2. Director investigation costs – on the other side of the demand, the company or SLC may interview directors to help with their assessment of the demand’s merits. Directors will require legal advice and representation at these interviews.
3. Nominal Defendant Costs – although the claim is on behalf of the Company, the Company itself may be named as a nominal defendant, requiring some defence cost spend.
4. Costs of Shareholder – the Court may order that the Company pay the legal costs of the shareholder in bringing the claim[vii]. These are not “Defence Costs” and so require coverage from an extension.
5. Books and records costs – whilst there is (as yet) no equivalent procedure in the UK, shareholders in Delaware companies are using rights to obtain copies of company records as a way of identifying or reinforcing claims. An extension available in the market for some time now covers the costs of complying with such requests, and we wait to see whether equivalent procedures will be established and utilised in other jurisdictions.
Plainly, the lesson here is to review your policy and ensure you have what you need.
Are Limits Adequate?
Having all the policy bells and whistles in place is of limited use if the amount of cover is severely restricted financially. So, what are the considerations here?
Director defence, judgment and settlement costs will be covered via the main insuring clause, and so not subject to any sub-limits. That said, a derivative claim will almost certainly be Side A or non-indemnifiable loss in D&O terms for any damages, as the directors cannot have the benefit of a company indemnity for a claim, effectively, by the company. If insurance limits run out in the event of a large damages award, directors will be personally liable. That emphasises the need to ensure limits meet needs, including any specific cover for Side A/non-indemnifiable loss only.
The additional extensions in play may be subject to a sub-limit. How can you ensure they meet your needs? Work with your legal department to consider the potential costs for each phase, and with your broker to ensure you are pushing the sub-limits in the appropriate areas.
[i] See US$700m plus settlement, Tesla-settlement.pdf (dandodiary.com), US$167m settlement (Paramount Gets $167 Million Settlement In CBS Shareholder Lawsuit – Deadline) and US$124m settlement (Summary Notice to Stockholders of Cardinal Health, Inc. of Proposed Settlement of Stockholder Derivative Action, Settlement Hearing, and Right to Appear – Jul 22, 2022)

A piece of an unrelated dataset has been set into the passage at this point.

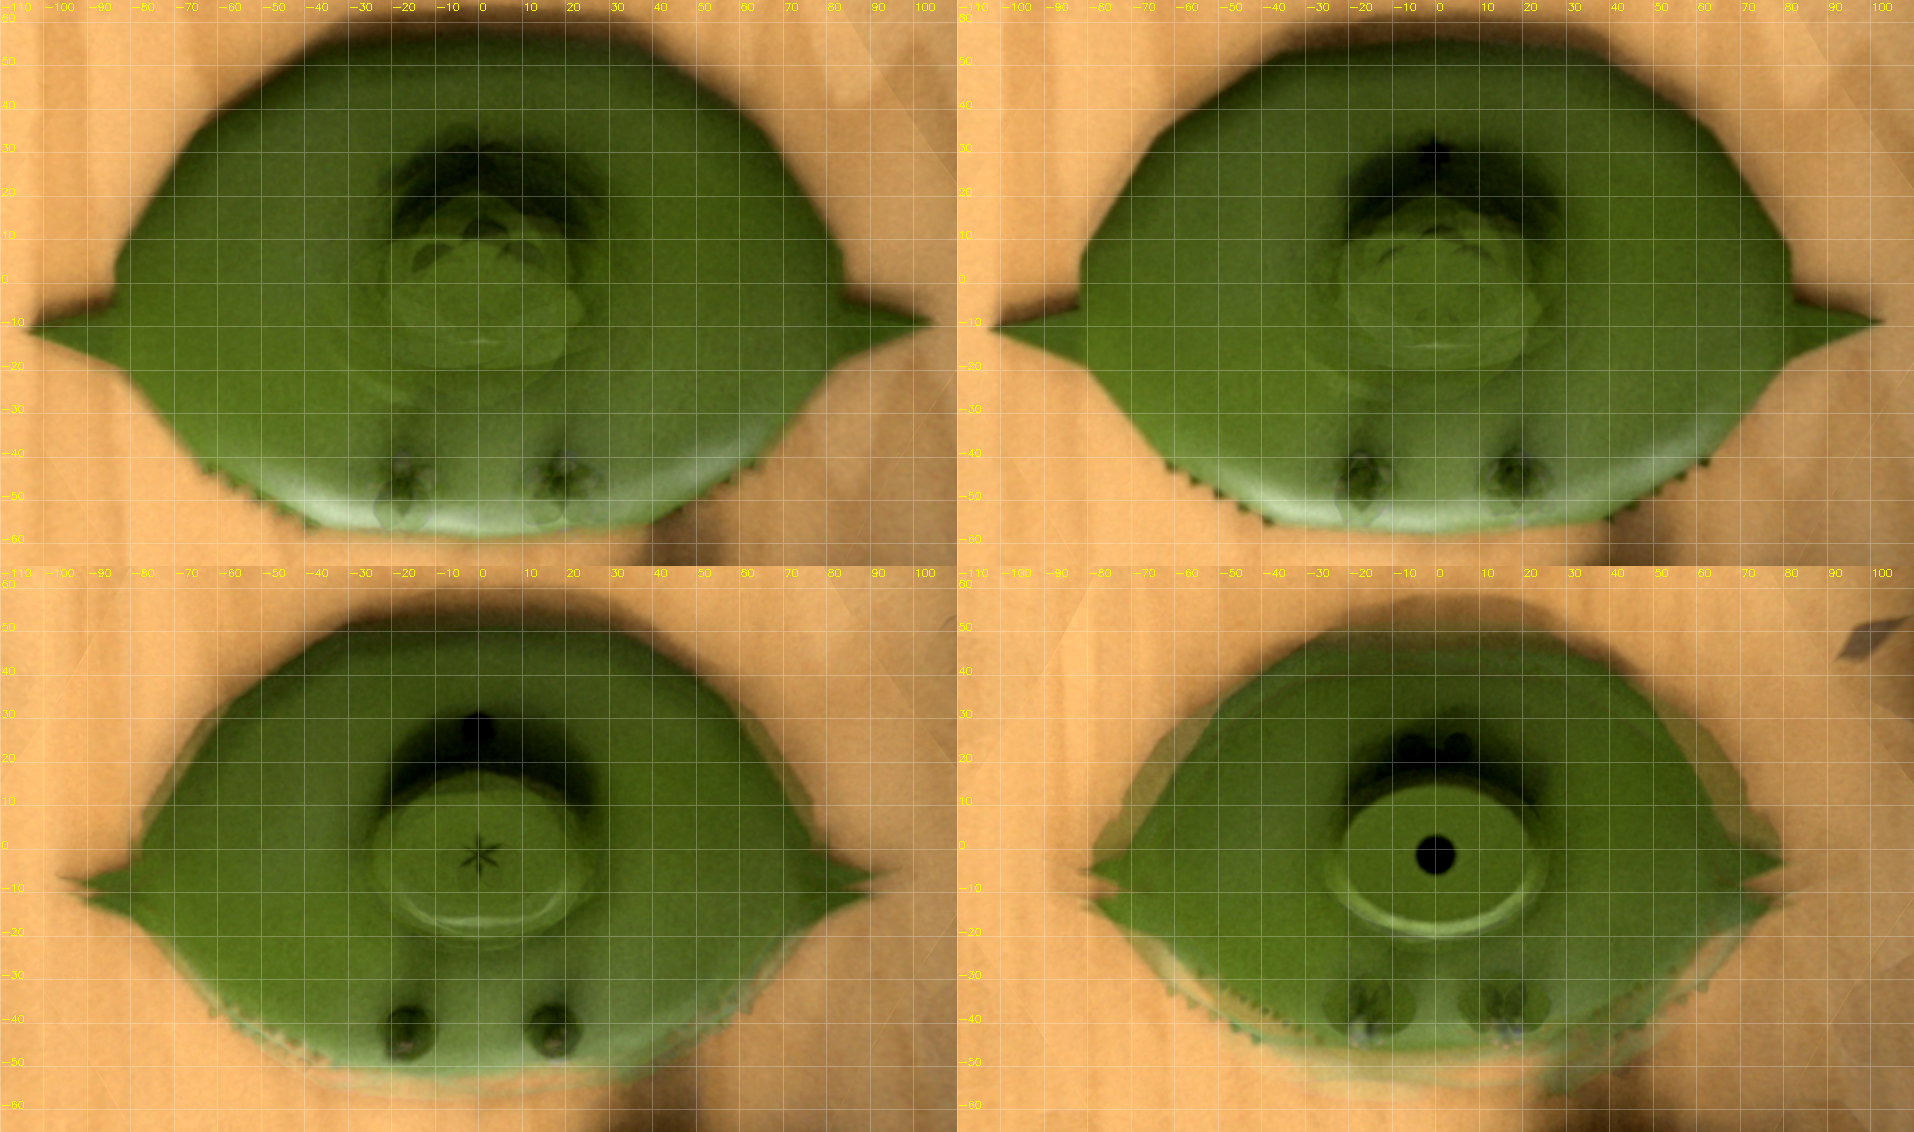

[ii] Under the Companies Act 2006 – section 260-269 in the UK.
[iii] Under Financial Services and Markets Act 2000 – section 90 in the UK.
[v] See, for example, Enviva Inc. – Complaint (00522532-2).DOCX (climatecasechart.com) – a Securities Class action alleging environmental based statements were misleading.
[vi] See, for example, Republican Candidate Ron DeSantis’s statement on proposed Florida legislation Governor Ron DeSantis Announces Initiatives to Protect Floridians from ESG Financial Fraud (flgov.com)
[vii] See 19.19 of the Civil Procedure Rules applying to the English Court.